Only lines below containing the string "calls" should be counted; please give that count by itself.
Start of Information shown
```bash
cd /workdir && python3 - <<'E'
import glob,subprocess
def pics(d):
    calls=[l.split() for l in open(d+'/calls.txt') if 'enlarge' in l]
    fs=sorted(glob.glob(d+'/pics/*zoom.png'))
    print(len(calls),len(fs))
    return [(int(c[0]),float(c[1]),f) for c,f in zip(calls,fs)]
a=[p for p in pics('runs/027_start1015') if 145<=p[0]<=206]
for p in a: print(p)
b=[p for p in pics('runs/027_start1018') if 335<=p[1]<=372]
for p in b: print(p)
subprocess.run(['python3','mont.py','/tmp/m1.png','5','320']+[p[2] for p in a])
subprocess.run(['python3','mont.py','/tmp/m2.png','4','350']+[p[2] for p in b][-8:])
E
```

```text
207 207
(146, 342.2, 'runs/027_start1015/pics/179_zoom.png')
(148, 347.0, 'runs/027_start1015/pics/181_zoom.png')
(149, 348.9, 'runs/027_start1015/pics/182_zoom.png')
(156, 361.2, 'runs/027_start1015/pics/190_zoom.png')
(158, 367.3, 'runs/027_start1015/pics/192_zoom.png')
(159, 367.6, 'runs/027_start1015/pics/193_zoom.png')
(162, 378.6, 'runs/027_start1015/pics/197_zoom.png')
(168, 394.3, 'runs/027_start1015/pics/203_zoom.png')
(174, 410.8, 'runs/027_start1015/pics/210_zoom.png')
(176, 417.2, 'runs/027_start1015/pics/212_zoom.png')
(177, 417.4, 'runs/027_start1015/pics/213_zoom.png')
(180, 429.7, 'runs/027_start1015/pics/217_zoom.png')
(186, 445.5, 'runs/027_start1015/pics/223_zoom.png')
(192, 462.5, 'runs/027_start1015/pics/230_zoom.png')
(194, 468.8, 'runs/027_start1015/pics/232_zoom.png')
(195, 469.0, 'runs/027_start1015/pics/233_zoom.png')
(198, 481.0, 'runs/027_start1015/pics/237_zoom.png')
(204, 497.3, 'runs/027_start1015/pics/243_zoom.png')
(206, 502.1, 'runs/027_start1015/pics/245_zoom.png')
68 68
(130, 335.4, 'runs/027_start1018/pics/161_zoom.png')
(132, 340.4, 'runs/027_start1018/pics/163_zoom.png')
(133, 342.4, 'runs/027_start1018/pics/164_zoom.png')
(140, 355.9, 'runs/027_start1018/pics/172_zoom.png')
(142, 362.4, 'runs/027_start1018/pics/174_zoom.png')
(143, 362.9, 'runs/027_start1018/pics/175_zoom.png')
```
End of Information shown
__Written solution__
3